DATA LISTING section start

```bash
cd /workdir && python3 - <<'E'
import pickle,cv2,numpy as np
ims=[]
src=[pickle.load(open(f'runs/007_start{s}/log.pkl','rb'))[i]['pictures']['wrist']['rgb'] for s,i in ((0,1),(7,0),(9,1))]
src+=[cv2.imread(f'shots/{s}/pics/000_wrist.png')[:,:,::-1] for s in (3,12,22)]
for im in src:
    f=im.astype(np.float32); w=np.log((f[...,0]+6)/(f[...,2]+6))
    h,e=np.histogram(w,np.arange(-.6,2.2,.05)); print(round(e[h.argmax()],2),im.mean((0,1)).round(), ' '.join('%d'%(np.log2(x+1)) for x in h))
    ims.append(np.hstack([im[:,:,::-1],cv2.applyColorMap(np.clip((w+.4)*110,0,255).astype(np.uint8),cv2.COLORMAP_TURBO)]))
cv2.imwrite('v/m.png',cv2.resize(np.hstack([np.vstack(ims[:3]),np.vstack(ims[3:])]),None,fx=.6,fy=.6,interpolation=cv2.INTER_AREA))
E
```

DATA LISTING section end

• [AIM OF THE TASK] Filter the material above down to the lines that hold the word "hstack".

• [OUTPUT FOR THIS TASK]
    ims.append(np.hstack([im[:,:,::-1],cv2.applyColorMap(np.clip((w+.4)*110,0,255).astype(np.uint8),cv2.COLORMAP_TURBO)]))
cv2.imwrite('v/m.png',cv2.resize(np.hstack([np.vstack(ims[:3]),np.vstack(ims[3:])]),None,fx=.6,fy=.6,interpolation=cv2.INTER_AREA))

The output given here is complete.